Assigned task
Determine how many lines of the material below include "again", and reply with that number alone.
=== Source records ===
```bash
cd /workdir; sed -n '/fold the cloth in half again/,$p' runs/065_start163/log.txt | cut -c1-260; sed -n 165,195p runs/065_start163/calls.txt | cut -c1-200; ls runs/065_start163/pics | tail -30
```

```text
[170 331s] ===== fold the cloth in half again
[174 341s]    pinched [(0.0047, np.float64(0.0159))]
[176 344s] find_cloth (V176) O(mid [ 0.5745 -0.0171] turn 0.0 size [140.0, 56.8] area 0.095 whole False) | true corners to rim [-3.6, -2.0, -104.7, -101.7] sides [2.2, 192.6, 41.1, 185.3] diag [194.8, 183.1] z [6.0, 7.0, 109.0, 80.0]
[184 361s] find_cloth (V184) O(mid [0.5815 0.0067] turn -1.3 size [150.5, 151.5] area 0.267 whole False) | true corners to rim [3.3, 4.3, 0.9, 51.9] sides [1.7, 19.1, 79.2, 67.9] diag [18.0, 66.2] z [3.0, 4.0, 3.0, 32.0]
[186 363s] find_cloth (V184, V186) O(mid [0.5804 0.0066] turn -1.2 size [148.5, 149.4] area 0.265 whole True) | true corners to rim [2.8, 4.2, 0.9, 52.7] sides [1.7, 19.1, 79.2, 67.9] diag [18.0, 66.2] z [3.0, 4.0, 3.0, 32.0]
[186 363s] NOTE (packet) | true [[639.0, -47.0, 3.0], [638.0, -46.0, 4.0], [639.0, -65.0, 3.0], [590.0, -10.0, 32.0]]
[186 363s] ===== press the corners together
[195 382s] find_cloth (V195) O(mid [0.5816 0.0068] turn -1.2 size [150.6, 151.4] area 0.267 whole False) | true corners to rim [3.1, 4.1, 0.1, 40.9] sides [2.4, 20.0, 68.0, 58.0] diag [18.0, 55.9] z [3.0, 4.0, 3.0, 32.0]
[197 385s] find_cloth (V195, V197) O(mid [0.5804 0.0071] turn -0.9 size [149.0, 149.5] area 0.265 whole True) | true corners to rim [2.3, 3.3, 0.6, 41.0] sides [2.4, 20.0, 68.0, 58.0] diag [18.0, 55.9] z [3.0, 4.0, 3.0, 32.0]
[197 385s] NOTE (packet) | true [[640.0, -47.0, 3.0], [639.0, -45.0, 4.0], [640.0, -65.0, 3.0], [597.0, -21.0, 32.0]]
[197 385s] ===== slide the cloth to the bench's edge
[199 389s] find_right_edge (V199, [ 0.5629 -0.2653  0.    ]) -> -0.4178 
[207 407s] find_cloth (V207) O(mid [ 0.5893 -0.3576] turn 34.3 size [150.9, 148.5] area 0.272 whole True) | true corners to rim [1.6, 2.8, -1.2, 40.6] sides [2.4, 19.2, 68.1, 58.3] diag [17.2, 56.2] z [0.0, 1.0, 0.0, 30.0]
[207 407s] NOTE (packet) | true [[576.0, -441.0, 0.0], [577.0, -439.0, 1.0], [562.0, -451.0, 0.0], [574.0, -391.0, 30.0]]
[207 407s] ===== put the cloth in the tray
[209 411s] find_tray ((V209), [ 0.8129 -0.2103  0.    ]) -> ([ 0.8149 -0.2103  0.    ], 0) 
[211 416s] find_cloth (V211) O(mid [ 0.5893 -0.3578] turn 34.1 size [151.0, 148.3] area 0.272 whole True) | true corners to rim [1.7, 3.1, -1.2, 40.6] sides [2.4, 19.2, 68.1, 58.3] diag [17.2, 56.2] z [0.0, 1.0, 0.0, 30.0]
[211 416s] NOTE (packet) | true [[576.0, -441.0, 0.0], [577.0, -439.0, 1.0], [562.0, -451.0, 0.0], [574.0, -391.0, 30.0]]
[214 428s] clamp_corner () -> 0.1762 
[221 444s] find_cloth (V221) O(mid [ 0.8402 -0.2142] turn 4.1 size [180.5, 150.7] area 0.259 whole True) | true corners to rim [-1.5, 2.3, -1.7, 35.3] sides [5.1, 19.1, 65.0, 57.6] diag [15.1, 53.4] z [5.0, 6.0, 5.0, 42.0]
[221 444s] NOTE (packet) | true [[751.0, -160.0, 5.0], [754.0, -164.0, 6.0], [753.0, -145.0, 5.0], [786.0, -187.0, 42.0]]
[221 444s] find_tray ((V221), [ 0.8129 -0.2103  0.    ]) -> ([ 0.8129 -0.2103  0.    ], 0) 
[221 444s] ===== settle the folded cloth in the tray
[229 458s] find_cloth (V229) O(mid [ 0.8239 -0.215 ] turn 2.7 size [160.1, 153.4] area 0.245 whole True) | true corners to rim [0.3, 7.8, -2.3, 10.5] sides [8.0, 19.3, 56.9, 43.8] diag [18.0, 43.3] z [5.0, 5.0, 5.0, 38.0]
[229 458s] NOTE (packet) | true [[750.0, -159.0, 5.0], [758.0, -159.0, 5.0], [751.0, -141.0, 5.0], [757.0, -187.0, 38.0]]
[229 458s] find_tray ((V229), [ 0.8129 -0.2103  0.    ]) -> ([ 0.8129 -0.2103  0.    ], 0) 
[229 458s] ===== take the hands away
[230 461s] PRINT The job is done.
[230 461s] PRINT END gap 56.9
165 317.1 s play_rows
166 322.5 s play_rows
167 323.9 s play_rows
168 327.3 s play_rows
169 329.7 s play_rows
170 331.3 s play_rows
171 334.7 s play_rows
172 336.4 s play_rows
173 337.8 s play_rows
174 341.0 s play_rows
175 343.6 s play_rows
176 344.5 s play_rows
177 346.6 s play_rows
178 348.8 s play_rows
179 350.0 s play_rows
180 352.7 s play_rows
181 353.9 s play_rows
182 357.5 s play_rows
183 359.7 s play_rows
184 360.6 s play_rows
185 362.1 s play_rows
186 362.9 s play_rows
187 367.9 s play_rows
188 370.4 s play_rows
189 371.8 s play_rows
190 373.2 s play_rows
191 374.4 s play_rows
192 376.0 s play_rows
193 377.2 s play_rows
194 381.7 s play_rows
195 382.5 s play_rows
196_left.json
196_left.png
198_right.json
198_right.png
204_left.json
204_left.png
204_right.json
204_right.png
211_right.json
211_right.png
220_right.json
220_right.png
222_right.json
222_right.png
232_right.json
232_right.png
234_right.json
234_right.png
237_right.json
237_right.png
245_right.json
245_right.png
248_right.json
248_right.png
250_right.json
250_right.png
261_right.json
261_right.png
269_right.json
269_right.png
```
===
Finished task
2